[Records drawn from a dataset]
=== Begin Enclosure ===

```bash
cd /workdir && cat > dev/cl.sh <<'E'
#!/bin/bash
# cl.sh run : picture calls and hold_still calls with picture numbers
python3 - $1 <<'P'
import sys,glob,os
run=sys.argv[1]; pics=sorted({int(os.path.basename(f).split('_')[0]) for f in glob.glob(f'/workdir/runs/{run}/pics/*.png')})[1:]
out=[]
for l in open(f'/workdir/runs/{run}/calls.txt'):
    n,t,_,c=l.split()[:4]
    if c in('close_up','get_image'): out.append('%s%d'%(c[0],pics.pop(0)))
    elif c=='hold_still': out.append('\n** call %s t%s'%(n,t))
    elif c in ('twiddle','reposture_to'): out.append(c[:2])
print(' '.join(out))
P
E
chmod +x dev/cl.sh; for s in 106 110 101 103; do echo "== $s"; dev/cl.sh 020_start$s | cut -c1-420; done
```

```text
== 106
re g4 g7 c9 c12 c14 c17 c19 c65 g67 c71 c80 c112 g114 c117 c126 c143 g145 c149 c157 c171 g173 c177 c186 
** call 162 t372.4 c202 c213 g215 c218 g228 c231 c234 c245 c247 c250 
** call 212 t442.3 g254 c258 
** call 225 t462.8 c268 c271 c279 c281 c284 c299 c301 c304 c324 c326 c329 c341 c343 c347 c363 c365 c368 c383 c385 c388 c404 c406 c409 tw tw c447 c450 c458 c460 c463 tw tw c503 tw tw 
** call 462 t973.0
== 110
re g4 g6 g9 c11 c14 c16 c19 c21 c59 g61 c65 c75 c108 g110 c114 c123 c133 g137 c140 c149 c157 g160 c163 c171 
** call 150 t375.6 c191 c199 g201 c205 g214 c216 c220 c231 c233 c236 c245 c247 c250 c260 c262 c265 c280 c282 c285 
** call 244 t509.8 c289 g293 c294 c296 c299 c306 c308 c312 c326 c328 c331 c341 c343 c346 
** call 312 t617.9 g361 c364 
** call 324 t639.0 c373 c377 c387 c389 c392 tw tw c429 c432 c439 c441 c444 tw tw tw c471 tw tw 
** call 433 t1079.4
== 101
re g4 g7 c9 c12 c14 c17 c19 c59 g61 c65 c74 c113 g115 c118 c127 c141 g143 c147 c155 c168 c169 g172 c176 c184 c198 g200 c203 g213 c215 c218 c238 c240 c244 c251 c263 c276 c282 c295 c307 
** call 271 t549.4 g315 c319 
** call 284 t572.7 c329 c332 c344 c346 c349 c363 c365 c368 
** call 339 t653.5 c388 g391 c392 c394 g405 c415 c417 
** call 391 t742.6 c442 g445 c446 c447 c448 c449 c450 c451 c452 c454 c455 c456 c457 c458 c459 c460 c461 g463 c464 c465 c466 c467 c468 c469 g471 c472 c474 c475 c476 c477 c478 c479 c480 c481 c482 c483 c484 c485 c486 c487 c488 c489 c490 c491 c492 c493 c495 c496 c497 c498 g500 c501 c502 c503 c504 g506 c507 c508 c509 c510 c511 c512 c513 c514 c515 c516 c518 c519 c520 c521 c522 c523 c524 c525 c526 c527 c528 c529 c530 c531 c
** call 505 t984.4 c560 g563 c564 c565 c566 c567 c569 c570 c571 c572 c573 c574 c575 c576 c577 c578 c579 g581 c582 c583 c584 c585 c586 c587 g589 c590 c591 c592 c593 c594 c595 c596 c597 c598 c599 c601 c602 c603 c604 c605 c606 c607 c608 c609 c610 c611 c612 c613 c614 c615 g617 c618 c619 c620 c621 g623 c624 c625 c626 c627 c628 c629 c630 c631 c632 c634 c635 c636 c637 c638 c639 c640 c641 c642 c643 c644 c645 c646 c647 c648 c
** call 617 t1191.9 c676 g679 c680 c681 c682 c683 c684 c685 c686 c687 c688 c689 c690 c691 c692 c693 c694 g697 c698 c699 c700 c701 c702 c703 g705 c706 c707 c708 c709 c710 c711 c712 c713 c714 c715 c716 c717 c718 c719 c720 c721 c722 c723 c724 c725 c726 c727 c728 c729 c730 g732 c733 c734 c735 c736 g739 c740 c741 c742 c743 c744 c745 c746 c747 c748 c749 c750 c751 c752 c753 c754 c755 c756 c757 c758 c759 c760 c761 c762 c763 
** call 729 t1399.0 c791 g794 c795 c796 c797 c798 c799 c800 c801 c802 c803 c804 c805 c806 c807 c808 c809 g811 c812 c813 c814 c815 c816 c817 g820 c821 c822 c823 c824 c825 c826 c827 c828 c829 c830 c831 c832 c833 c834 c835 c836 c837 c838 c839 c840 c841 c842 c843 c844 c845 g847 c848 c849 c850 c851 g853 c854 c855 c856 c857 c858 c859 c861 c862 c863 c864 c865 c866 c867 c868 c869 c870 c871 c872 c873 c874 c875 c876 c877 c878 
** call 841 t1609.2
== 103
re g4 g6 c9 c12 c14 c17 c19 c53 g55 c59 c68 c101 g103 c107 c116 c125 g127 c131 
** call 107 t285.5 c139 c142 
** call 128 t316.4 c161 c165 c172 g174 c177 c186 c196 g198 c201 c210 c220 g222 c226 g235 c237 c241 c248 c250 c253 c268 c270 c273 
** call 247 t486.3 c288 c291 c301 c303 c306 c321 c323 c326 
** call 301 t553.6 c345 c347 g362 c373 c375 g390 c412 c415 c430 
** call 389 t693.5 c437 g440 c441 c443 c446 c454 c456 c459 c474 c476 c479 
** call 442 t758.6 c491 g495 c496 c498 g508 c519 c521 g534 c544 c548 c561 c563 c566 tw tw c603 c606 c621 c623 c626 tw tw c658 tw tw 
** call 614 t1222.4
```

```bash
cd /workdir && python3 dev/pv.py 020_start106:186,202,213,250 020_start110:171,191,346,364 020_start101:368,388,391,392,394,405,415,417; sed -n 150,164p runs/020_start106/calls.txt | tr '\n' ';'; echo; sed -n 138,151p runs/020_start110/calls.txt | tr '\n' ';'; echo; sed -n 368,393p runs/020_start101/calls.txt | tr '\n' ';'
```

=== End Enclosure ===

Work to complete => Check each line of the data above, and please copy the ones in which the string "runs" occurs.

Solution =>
run=sys.argv[1]; pics=sorted({int(os.path.basename(f).split('_')[0]) for f in glob.glob(f'/workdir/runs/{run}/pics/*.png')})[1:]
for l in open(f'/workdir/runs/{run}/calls.txt'):
cd /workdir && python3 dev/pv.py 020_start106:186,202,213,250 020_start110:171,191,346,364 020_start101:368,388,391,392,394,405,415,417; sed -n 150,164p runs/020_start106/calls.txt | tr '\n' ';'; echo; sed -n 138,151p runs/020_start110/calls.txt | tr '\n' ';'; echo; sed -n 368,393p runs/020_start101/calls.txt | tr '\n' ';'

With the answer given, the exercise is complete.